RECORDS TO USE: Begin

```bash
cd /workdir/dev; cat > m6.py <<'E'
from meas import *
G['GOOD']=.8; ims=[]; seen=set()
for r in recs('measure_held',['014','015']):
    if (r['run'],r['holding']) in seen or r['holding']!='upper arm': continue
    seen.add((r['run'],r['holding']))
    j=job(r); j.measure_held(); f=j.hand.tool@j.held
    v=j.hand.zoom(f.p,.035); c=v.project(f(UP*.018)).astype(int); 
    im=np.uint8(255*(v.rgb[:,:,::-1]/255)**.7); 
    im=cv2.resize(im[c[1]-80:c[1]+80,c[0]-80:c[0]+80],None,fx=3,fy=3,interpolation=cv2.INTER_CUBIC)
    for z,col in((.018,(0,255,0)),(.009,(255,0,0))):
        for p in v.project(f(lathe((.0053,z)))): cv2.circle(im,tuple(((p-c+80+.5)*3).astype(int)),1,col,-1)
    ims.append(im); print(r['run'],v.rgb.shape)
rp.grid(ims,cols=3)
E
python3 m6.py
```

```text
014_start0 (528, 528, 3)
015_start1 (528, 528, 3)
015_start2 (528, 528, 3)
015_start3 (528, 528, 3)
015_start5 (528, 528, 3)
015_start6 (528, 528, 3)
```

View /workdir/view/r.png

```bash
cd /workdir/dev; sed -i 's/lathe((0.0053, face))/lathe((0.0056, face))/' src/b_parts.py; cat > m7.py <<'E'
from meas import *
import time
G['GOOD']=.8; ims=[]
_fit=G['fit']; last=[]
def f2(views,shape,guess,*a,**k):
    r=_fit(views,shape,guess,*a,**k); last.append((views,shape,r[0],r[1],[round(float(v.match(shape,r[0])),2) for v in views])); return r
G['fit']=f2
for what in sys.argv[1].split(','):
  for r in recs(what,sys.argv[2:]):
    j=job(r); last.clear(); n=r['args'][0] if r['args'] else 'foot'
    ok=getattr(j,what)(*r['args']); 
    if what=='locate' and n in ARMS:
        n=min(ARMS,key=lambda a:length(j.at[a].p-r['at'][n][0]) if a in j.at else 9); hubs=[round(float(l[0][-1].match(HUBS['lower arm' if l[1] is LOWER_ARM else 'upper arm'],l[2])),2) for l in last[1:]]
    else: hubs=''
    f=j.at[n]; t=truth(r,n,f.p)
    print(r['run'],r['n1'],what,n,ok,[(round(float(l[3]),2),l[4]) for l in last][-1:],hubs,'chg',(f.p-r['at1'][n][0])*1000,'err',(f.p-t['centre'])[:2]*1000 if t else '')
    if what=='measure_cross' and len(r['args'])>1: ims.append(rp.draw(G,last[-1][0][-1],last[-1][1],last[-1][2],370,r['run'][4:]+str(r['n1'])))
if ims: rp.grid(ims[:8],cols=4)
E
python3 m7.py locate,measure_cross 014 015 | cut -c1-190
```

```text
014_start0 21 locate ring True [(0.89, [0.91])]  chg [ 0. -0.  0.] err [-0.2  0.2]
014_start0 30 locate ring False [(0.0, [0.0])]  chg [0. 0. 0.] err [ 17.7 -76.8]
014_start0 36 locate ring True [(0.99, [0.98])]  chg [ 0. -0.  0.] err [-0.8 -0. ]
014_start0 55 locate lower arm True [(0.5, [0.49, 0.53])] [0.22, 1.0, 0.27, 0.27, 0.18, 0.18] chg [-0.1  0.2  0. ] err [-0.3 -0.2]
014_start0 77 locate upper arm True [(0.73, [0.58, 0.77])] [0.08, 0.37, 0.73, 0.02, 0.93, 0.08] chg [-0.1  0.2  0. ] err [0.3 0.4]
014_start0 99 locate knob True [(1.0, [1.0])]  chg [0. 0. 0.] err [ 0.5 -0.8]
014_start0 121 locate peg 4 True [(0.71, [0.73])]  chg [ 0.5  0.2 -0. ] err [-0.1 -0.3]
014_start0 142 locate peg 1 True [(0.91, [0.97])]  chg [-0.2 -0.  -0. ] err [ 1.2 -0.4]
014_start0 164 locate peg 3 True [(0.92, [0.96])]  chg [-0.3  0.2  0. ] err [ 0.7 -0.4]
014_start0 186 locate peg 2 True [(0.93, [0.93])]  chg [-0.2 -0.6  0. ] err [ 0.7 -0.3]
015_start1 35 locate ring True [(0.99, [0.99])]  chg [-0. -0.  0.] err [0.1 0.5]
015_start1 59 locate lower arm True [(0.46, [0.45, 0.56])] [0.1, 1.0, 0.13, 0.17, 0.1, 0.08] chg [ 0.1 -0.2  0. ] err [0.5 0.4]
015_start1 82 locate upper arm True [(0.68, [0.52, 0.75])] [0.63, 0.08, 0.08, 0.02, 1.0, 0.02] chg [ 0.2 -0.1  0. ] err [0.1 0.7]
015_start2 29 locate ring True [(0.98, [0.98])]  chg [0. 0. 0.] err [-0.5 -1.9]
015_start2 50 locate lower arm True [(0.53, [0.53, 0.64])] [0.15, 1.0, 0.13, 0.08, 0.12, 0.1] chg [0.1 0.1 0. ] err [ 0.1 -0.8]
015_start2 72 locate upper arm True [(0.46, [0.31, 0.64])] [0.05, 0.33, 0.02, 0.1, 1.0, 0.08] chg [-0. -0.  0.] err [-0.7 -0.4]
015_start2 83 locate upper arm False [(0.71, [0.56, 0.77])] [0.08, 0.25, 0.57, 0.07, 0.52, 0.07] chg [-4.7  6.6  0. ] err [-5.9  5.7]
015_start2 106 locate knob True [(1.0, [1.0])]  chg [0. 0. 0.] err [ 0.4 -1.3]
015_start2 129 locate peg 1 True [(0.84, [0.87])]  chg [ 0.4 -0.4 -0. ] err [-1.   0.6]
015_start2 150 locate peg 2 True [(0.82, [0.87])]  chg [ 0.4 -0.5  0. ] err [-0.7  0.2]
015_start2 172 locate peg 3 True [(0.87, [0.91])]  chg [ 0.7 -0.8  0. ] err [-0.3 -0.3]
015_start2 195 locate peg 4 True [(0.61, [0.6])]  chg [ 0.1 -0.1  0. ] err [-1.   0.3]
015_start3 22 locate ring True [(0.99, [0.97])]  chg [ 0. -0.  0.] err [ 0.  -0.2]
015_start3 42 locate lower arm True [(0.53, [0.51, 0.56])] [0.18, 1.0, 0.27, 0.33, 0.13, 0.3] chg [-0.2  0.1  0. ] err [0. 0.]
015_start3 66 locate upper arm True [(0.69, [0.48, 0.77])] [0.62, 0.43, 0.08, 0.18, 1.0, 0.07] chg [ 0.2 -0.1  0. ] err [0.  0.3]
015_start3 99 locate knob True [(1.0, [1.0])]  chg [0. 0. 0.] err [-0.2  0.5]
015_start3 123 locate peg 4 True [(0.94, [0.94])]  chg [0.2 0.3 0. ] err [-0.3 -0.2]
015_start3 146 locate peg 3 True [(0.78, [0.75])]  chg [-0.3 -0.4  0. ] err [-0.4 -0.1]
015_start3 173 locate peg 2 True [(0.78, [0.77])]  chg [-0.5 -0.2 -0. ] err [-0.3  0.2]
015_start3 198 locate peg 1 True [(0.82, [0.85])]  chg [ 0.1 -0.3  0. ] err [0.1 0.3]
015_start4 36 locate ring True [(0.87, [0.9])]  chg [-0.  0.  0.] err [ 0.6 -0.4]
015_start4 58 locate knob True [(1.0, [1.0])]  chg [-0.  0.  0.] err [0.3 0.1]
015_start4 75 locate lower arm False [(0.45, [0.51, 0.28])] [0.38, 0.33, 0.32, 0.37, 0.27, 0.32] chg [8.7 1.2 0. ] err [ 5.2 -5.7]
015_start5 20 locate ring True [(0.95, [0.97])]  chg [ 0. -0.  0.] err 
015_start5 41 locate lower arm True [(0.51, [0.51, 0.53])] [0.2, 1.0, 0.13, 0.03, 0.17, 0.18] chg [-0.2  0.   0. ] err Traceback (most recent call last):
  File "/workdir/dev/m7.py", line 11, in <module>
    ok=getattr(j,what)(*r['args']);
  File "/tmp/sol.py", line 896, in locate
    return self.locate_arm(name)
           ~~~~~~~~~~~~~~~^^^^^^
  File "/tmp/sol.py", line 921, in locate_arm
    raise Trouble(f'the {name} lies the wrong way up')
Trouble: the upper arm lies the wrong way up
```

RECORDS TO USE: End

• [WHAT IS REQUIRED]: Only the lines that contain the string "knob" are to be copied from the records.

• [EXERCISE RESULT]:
014_start0 99 locate knob True [(1.0, [1.0])]  chg [0. 0. 0.] err [ 0.5 -0.8]
015_start2 106 locate knob True [(1.0, [1.0])]  chg [0. 0. 0.] err [ 0.4 -1.3]
015_start3 99 locate knob True [(1.0, [1.0])]  chg [0. 0. 0.] err [-0.2  0.5]
015_start4 58 locate knob True [(1.0, [1.0])]  chg [-0.  0.  0.] err [0.3 0.1]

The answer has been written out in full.